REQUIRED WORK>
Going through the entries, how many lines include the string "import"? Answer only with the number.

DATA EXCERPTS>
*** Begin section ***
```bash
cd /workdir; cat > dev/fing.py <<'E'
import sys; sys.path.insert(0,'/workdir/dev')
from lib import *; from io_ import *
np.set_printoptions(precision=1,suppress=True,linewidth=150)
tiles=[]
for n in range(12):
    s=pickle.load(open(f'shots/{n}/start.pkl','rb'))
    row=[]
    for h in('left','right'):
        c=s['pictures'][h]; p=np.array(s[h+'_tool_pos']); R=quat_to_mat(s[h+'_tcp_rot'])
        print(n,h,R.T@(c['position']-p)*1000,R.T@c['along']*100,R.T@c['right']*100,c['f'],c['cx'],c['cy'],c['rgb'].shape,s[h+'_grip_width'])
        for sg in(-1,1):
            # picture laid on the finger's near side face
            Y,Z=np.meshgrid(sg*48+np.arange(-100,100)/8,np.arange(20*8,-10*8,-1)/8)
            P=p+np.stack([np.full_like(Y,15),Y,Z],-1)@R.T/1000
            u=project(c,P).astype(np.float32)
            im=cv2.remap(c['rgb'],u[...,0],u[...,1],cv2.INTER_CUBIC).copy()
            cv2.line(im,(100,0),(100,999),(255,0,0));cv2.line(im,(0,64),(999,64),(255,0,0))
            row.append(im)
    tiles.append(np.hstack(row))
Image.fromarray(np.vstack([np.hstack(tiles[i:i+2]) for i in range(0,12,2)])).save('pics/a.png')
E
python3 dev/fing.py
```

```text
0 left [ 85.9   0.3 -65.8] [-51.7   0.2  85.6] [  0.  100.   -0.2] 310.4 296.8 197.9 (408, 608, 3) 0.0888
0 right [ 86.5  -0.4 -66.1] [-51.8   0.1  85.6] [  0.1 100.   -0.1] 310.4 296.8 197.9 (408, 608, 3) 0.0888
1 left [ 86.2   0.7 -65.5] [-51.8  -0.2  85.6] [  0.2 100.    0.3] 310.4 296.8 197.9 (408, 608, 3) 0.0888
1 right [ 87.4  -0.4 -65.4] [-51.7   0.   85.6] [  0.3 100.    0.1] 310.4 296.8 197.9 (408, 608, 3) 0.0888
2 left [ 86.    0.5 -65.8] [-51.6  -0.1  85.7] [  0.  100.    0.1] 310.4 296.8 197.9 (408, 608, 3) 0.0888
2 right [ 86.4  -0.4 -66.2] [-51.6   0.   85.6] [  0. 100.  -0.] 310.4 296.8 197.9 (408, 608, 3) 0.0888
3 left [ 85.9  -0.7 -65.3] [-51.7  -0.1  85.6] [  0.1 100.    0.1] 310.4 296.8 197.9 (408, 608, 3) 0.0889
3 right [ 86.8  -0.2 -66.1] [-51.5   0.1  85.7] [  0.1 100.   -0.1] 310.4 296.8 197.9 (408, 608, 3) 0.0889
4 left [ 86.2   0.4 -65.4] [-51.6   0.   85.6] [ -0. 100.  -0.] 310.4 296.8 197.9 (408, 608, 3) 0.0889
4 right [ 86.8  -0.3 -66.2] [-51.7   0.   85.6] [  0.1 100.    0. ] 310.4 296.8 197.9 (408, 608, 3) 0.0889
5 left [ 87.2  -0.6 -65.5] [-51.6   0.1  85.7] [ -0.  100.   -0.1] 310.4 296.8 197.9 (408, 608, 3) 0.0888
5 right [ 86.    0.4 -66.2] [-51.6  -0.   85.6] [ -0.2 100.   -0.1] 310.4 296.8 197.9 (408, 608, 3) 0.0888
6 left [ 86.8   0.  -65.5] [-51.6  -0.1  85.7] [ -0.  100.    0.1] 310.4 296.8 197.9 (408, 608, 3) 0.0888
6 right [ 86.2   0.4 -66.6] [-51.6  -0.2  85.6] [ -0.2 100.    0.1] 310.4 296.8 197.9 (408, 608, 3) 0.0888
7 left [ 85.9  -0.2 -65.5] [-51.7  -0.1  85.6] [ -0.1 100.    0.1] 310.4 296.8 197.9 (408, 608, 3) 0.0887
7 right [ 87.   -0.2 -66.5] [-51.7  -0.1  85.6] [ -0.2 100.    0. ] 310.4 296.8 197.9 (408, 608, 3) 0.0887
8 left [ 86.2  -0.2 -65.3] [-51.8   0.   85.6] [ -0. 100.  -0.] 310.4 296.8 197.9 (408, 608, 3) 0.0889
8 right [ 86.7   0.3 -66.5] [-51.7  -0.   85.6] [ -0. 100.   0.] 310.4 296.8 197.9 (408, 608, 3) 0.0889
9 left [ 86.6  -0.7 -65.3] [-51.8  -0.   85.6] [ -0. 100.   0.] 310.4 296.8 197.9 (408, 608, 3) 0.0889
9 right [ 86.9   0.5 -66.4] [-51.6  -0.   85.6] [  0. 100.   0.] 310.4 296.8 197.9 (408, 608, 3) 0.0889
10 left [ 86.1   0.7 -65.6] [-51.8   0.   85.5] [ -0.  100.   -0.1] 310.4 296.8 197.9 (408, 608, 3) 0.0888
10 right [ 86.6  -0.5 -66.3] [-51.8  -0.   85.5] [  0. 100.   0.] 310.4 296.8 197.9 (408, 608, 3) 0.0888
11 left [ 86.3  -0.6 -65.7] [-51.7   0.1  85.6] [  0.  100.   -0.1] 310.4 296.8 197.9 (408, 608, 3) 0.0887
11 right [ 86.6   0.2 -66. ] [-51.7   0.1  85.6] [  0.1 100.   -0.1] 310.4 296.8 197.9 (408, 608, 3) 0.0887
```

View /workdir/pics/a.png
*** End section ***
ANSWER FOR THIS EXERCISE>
2